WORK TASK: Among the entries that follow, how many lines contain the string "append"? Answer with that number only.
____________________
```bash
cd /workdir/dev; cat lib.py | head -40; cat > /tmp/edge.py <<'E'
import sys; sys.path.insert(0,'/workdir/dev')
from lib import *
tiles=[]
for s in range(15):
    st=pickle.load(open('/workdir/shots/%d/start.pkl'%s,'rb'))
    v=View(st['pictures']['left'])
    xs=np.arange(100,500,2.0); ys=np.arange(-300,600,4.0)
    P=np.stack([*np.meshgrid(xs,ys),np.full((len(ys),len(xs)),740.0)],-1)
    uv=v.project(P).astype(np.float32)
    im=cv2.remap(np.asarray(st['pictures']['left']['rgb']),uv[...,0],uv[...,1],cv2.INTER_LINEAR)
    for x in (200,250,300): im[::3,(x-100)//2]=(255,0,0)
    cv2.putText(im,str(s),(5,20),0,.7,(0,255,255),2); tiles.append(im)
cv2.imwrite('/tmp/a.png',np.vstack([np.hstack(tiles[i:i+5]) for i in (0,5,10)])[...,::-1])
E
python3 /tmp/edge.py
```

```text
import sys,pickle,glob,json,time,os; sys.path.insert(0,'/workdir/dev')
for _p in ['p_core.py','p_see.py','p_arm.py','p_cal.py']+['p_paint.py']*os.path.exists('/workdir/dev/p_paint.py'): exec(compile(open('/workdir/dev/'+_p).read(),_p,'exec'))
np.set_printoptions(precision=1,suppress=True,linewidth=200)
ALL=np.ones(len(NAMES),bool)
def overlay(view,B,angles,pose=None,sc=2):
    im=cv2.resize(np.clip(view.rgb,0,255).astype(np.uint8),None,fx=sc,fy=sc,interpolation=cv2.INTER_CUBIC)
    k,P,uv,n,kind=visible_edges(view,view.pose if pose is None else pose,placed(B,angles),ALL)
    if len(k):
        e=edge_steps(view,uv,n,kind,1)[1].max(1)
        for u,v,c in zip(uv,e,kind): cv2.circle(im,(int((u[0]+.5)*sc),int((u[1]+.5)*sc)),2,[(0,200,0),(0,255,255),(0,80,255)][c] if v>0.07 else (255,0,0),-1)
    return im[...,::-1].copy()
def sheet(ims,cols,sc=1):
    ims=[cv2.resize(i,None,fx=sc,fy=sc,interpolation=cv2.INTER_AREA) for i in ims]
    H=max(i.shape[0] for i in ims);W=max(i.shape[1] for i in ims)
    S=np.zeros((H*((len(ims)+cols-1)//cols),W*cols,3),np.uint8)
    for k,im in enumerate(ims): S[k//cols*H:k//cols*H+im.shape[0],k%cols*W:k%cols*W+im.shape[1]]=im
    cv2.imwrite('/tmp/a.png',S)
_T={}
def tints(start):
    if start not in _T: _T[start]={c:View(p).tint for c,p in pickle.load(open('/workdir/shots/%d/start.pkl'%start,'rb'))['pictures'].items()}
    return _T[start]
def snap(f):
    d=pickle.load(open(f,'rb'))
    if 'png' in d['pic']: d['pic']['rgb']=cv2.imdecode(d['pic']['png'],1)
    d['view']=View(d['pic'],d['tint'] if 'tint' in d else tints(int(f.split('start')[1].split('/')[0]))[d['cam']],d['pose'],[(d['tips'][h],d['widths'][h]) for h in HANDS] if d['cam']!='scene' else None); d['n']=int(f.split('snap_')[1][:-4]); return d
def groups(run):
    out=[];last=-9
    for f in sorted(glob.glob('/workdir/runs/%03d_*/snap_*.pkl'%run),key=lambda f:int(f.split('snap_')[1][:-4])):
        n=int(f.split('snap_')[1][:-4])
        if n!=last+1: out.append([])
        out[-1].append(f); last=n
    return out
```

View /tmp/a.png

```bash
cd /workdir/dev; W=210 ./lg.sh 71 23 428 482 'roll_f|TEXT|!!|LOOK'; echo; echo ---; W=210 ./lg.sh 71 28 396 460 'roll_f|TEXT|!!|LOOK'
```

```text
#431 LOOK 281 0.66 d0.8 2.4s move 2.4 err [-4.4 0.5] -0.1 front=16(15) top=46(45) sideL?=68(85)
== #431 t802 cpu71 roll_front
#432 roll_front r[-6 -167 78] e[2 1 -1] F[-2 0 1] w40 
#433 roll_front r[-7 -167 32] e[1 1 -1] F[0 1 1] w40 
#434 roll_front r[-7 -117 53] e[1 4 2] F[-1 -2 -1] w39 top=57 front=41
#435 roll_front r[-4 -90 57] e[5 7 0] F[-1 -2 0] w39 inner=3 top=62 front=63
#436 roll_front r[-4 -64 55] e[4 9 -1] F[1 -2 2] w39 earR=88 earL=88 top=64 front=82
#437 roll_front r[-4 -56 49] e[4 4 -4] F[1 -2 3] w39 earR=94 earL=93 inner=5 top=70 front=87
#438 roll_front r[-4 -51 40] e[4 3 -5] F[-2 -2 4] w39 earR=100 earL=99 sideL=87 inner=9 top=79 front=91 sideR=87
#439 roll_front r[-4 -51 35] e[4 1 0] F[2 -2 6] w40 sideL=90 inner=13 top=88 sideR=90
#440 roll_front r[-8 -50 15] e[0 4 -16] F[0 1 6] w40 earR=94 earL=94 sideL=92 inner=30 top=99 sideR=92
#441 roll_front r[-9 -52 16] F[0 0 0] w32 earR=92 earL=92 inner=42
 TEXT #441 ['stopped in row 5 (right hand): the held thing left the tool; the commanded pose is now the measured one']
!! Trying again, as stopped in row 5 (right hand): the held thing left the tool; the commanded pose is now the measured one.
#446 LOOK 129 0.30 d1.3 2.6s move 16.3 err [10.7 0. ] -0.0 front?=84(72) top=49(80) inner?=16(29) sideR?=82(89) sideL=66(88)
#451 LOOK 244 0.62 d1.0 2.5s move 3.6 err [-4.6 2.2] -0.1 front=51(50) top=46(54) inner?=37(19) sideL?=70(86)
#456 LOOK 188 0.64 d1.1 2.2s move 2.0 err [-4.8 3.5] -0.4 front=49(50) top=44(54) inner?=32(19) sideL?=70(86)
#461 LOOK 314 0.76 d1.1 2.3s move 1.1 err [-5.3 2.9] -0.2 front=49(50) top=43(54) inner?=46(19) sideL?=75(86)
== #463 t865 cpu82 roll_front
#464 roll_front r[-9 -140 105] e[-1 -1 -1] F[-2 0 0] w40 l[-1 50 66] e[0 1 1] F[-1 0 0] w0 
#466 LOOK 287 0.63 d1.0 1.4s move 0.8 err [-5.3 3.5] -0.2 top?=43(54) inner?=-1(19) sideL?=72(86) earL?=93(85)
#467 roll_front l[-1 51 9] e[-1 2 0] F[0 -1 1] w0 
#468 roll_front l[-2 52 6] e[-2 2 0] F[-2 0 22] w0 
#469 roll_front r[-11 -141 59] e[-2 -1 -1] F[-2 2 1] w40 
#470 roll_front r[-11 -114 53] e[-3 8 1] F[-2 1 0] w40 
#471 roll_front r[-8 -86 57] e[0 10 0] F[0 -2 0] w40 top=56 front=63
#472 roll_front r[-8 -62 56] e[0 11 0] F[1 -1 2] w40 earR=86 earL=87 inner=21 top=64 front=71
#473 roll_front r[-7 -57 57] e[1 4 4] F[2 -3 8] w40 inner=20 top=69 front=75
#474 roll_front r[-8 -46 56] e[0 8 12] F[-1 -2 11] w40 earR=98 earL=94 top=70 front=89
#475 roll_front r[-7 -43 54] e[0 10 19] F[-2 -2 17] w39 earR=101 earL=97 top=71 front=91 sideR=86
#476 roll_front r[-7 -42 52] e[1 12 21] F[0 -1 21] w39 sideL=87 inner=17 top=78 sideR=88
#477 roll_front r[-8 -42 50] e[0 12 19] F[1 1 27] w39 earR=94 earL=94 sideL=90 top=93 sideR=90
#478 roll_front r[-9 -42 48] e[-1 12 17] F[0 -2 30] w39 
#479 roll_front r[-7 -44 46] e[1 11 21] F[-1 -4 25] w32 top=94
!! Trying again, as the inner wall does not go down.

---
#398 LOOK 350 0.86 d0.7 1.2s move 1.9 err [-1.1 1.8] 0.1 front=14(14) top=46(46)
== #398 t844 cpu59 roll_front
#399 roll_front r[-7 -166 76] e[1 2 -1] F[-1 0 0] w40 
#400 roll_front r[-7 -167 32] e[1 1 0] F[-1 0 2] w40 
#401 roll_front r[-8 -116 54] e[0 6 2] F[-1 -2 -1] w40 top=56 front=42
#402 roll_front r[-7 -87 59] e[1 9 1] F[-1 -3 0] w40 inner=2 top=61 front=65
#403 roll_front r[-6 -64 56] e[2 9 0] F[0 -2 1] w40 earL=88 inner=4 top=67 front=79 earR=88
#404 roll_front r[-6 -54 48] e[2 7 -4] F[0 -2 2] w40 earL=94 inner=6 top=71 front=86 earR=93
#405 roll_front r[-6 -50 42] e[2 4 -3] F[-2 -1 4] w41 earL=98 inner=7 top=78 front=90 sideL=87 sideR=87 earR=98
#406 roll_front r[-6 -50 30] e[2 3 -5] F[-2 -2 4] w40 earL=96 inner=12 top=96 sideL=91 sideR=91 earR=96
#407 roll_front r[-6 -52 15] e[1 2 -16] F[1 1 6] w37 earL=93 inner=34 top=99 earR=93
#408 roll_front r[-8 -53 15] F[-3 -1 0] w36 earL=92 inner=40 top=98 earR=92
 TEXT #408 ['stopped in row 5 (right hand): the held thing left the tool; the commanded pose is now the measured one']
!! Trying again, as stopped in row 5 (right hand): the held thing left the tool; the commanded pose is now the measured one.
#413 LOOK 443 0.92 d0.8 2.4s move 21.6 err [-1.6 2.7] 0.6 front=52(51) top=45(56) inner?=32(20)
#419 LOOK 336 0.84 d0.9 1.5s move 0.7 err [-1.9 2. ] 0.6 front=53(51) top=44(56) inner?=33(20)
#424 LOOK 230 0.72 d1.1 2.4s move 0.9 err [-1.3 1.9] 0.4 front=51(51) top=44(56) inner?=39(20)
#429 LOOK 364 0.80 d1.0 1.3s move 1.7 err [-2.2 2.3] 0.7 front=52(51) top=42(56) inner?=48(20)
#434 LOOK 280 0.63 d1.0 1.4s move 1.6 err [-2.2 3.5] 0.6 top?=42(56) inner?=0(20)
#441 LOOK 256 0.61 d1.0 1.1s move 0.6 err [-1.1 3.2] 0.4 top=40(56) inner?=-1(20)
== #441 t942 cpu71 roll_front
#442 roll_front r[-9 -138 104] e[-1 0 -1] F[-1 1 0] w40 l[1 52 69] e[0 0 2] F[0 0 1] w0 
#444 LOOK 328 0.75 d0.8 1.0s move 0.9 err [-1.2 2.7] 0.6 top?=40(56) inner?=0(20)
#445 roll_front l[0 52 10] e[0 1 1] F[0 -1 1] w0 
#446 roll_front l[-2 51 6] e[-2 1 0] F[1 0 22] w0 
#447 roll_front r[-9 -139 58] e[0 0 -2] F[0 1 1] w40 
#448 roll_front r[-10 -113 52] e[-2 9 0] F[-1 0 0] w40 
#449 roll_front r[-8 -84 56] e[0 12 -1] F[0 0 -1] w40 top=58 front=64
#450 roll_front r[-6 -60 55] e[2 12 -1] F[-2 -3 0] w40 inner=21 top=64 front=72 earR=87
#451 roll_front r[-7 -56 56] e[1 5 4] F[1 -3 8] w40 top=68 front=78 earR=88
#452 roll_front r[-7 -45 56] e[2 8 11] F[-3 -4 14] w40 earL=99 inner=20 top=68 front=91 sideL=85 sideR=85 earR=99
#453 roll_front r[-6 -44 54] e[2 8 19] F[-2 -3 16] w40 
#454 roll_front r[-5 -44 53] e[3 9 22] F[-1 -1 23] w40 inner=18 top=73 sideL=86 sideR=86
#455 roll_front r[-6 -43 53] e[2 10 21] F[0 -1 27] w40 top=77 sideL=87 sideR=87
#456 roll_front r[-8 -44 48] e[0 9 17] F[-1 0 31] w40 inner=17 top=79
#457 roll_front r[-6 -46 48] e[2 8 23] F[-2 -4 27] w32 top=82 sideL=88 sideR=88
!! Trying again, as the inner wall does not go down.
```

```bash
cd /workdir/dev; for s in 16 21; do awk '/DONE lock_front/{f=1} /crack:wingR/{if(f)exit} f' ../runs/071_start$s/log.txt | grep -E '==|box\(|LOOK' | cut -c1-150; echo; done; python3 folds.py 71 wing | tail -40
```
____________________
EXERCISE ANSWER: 3